Kami masih teruskan dan dukungan pemprov DKI ke berbagai tempat itu kami ingin duduk sama-sama. Sekarang saya juga aktifkan BKPSP (Badan Kerja Sama Pemerintah Jabodetabekjur). Saya ketuanya dan saya menunjuk mantan wali kota untuk memimpin supaya bisa menunjuk yang lain sebagai orang yang paham. Kenapa saya minta mantan wali kota? Supaya mereka sudah paham permasalahannya. Kami ingin perencanaan bareng-bareng, urusan transportasi, air, dan lain-lain. Masih tetap berlanjut pemberian dana hibah itu, asalkan jelas kerja samanya seperti apa.
Soal pelayanan publik beberapa ada keluhan pemerintah, termasuk di tingkat kelurahan tidak lagi terlalu responsif, itu bagaimana?
Itulah mengapa pentingnya membuat sistem. Jadi, nanti di-jagain oleh Anies atau tidak tetap jalan. Itulah pentingnya leadership membangun sistem. Sekarang saya sedang bikin tata kelola pemerintahan tersebut. Sekarang kinerja PNS tidak nyambung dengan hasil yang dirasakan masyarakat. Menurut kinerja saya baik, tetapi efeknya di masyarakat enggak. Sekarang kami lagi susun mekanisme untuk membuat penilaian kinerja itu nyambung dengan manfaat yang dirasakan masyarakat. Kalau itu terjadi, output kegiatan nyambung dengan warga. Lurah misalnya, responsif atau tidak apa bedanya? Seharusnya lurah responsif dapat penghargaan, dan yang tidak TKD-nya dipotong.
Contohnya adalah persentase sungai tercemar berat bertambah, tetapi hasil kinerja pemprov baik. Kinerja menurut laporan baik, tetapi hasilnya jelek. Citra selama ini air bersih kan? Tidak ada sampah. Apakah kinerja Jakarta dinilai seperti itu? Jangan dinilai dari tampilan mata, tapi dari data pencemarannya.

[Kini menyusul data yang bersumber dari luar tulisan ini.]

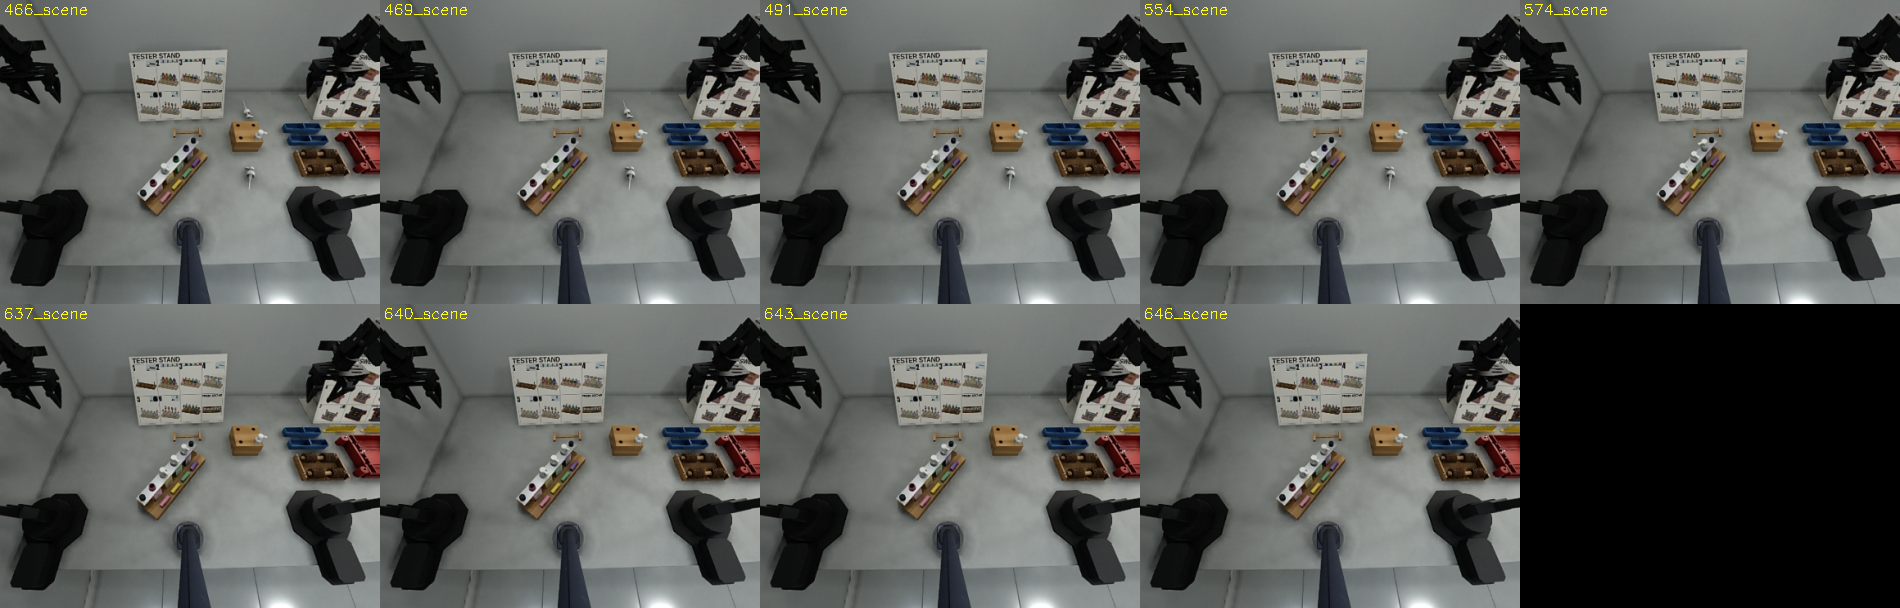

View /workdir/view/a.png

Seluruh SKPD harus kerja bener karena semua dihubungkan dengan kinerja capaian. Jadi bukan semata-mata berapa jam kerjain ini. Capaian itu isinya terjemahan RPJMD. Itu kerja teknokratik, bukan kerja political. Kalau enggak mencapai kinerja, TKD dipotong sampai 10 persen. Sekarang sistem dengan dibikin supaya Anies ataupun tidak, yang namanya pekerjaan delivery terhubung dengan hasil.
Itu kan membangun dari nol. Kendalanya?
Tidak nol banget, karena ukuran yang dicapai ada dan tunjangannya ada. Sekarang semuanya sudah dihubungkan. Dulu, suku dinas perhubungan se-Jakarta itu tidak ada KPI-nya. Kami sudah punya daftar komplain warga, itu akan disesuaikan dengan kecepatan dia menyelesaikan. Kalau dia terlambat merespons, TKD akan dipotong. Karena selama ini belum terhubung dengan TKD. Saya mau menyelesaikan sistem, bukan political gain. Saya memperbaiki sistem agar efeknya sistemik. Kalau sistem sudah berjalan, gubernur no longer the hero karena sistem sudah bisa selesaikan permasalahan di DKI.